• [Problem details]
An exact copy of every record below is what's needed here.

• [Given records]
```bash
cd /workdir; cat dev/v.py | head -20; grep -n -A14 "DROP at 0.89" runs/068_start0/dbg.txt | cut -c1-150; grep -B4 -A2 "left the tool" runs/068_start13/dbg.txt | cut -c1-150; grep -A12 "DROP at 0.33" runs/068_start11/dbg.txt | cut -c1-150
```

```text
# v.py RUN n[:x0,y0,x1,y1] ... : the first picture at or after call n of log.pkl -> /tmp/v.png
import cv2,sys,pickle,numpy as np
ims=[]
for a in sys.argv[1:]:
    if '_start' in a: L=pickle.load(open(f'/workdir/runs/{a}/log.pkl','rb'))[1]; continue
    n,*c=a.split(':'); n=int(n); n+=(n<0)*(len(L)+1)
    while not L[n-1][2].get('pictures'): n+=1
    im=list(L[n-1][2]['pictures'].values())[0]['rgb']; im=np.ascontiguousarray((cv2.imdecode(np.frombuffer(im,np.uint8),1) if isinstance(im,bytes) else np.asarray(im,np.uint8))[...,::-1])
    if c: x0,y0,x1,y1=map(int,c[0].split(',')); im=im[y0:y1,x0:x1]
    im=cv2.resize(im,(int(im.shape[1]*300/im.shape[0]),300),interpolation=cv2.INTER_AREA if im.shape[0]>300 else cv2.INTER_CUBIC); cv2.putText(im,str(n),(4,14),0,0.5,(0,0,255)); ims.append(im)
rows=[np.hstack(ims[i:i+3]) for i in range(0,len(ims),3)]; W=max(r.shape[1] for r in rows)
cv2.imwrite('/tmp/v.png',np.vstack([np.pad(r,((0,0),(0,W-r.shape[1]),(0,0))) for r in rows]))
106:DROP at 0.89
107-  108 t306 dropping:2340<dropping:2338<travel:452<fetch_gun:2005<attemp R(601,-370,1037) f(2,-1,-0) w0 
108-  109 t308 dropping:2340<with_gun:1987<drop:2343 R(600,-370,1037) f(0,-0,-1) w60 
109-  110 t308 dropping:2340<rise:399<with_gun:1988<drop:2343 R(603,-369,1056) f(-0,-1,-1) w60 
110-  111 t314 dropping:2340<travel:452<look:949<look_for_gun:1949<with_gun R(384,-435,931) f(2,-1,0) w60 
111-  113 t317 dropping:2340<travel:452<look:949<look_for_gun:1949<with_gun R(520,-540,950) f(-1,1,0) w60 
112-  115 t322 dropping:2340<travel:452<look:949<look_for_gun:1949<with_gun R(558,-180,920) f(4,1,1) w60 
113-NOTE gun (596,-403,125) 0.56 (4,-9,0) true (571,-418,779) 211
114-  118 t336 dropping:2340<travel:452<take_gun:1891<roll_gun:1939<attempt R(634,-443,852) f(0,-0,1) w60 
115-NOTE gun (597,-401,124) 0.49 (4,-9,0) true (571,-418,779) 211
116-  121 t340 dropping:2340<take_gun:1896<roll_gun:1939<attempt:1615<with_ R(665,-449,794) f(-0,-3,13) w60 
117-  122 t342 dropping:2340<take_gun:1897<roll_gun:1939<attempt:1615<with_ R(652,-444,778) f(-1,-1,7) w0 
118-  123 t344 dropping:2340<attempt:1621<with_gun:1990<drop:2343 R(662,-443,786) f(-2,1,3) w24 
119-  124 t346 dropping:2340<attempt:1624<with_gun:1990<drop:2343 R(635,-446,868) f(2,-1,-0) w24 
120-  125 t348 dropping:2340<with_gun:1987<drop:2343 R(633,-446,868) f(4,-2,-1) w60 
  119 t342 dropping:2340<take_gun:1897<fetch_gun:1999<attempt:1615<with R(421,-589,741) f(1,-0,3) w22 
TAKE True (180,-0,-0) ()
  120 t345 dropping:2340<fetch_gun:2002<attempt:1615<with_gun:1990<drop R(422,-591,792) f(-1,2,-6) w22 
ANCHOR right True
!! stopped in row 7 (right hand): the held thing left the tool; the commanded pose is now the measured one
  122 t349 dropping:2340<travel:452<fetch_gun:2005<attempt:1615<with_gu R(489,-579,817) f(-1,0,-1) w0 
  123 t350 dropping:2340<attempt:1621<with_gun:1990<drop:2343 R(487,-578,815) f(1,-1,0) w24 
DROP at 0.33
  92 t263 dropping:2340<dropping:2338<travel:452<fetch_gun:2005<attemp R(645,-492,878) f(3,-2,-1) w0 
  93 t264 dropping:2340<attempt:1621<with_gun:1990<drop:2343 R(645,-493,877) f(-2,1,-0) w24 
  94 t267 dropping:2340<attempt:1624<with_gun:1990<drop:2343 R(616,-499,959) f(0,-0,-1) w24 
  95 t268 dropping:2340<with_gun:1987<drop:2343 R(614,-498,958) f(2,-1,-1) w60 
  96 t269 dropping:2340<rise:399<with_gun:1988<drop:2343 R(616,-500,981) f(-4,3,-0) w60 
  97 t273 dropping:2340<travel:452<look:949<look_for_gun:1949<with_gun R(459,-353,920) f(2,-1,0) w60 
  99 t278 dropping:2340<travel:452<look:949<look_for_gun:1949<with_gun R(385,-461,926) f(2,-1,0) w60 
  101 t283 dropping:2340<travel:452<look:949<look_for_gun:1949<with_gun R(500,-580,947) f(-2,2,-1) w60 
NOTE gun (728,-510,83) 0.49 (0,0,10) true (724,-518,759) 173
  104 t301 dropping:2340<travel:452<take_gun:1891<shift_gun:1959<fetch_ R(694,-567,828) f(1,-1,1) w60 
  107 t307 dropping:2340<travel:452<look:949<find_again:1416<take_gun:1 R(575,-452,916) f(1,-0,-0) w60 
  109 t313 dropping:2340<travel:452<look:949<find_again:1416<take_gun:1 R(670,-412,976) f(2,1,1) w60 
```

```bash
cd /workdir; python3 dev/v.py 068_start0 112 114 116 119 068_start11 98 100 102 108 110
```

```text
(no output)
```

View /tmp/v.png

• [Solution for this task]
```bash
cd /workdir; cat dev/v.py | head -20; grep -n -A14 "DROP at 0.89" runs/068_start0/dbg.txt | cut -c1-150; grep -B4 -A2 "left the tool" runs/068_start13/dbg.txt | cut -c1-150; grep -A12 "DROP at 0.33" runs/068_start11/dbg.txt | cut -c1-150
```

```text
# v.py RUN n[:x0,y0,x1,y1] ... : the first picture at or after call n of log.pkl -> /tmp/v.png
import cv2,sys,pickle,numpy as np
ims=[]
for a in sys.argv[1:]:
    if '_start' in a: L=pickle.load(open(f'/workdir/runs/{a}/log.pkl','rb'))[1]; continue
    n,*c=a.split(':'); n=int(n); n+=(n<0)*(len(L)+1)
    while not L[n-1][2].get('pictures'): n+=1
    im=list(L[n-1][2]['pictures'].values())[0]['rgb']; im=np.ascontiguousarray((cv2.imdecode(np.frombuffer(im,np.uint8),1) if isinstance(im,bytes) else np.asarray(im,np.uint8))[...,::-1])
    if c: x0,y0,x1,y1=map(int,c[0].split(',')); im=im[y0:y1,x0:x1]
    im=cv2.resize(im,(int(im.shape[1]*300/im.shape[0]),300),interpolation=cv2.INTER_AREA if im.shape[0]>300 else cv2.INTER_CUBIC); cv2.putText(im,str(n),(4,14),0,0.5,(0,0,255)); ims.append(im)
rows=[np.hstack(ims[i:i+3]) for i in range(0,len(ims),3)]; W=max(r.shape[1] for r in rows)
cv2.imwrite('/tmp/v.png',np.vstack([np.pad(r,((0,0),(0,W-r.shape[1]),(0,0))) for r in rows]))
106:DROP at 0.89
107-  108 t306 dropping:2340<dropping:2338<travel:452<fetch_gun:2005<attemp R(601,-370,1037) f(2,-1,-0) w0 
108-  109 t308 dropping:2340<with_gun:1987<drop:2343 R(600,-370,1037) f(0,-0,-1) w60 
109-  110 t308 dropping:2340<rise:399<with_gun:1988<drop:2343 R(603,-369,1056) f(-0,-1,-1) w60 
110-  111 t314 dropping:2340<travel:452<look:949<look_for_gun:1949<with_gun R(384,-435,931) f(2,-1,0) w60 
111-  113 t317 dropping:2340<travel:452<look:949<look_for_gun:1949<with_gun R(520,-540,950) f(-1,1,0) w60 
112-  115 t322 dropping:2340<travel:452<look:949<look_for_gun:1949<with_gun R(558,-180,920) f(4,1,1) w60 
113-NOTE gun (596,-403,125) 0.56 (4,-9,0) true (571,-418,779) 211
114-  118 t336 dropping:2340<travel:452<take_gun:1891<roll_gun:1939<attempt R(634,-443,852) f(0,-0,1) w60 
115-NOTE gun (597,-401,124) 0.49 (4,-9,0) true (571,-418,779) 211
116-  121 t340 dropping:2340<take_gun:1896<roll_gun:1939<attempt:1615<with_ R(665,-449,794) f(-0,-3,13) w60 
117-  122 t342 dropping:2340<take_gun:1897<roll_gun:1939<attempt:1615<with_ R(652,-444,778) f(-1,-1,7) w0 
118-  123 t344 dropping:2340<attempt:1621<with_gun:1990<drop:2343 R(662,-443,786) f(-2,1,3) w24 
119-  124 t346 dropping:2340<attempt:1624<with_gun:1990<drop:2343 R(635,-446,868) f(2,-1,-0) w24 
120-  125 t348 dropping:2340<with_gun:1987<drop:2343 R(633,-446,868) f(4,-2,-1) w60 
  119 t342 dropping:2340<take_gun:1897<fetch_gun:1999<attempt:1615<with R(421,-589,741) f(1,-0,3) w22 
TAKE True (180,-0,-0) ()
  120 t345 dropping:2340<fetch_gun:2002<attempt:1615<with_gun:1990<drop R(422,-591,792) f(-1,2,-6) w22 
ANCHOR right True
!! stopped in row 7 (right hand): the held thing left the tool; the commanded pose is now the measured one
  122 t349 dropping:2340<travel:452<fetch_gun:2005<attempt:1615<with_gu R(489,-579,817) f(-1,0,-1) w0 
  123 t350 dropping:2340<attempt:1621<with_gun:1990<drop:2343 R(487,-578,815) f(1,-1,0) w24 
DROP at 0.33
  92 t263 dropping:2340<dropping:2338<travel:452<fetch_gun:2005<attemp R(645,-492,878) f(3,-2,-1) w0 
  93 t264 dropping:2340<attempt:1621<with_gun:1990<drop:2343 R(645,-493,877) f(-2,1,-0) w24 
  94 t267 dropping:2340<attempt:1624<with_gun:1990<drop:2343 R(616,-499,959) f(0,-0,-1) w24 
  95 t268 dropping:2340<with_gun:1987<drop:2343 R(614,-498,958) f(2,-1,-1) w60 
  96 t269 dropping:2340<rise:399<with_gun:1988<drop:2343 R(616,-500,981) f(-4,3,-0) w60 
  97 t273 dropping:2340<travel:452<look:949<look_for_gun:1949<with_gun R(459,-353,920) f(2,-1,0) w60 
  99 t278 dropping:2340<travel:452<look:949<look_for_gun:1949<with_gun R(385,-461,926) f(2,-1,0) w60 
  101 t283 dropping:2340<travel:452<look:949<look_for_gun:1949<with_gun R(500,-580,947) f(-2,2,-1) w60 
NOTE gun (728,-510,83) 0.49 (0,0,10) true (724,-518,759) 173
  104 t301 dropping:2340<travel:452<take_gun:1891<shift_gun:1959<fetch_ R(694,-567,828) f(1,-1,1) w60 
  107 t307 dropping:2340<travel:452<look:949<find_again:1416<take_gun:1 R(575,-452,916) f(1,-0,-0) w60 
  109 t313 dropping:2340<travel:452<look:949<find_again:1416<take_gun:1 R(670,-412,976) f(2,1,1) w60 
```

```bash
cd /workdir; python3 dev/v.py 068_start0 112 114 116 119 068_start11 98 100 102 108 110
```

```text
(no output)
```

View /tmp/v.png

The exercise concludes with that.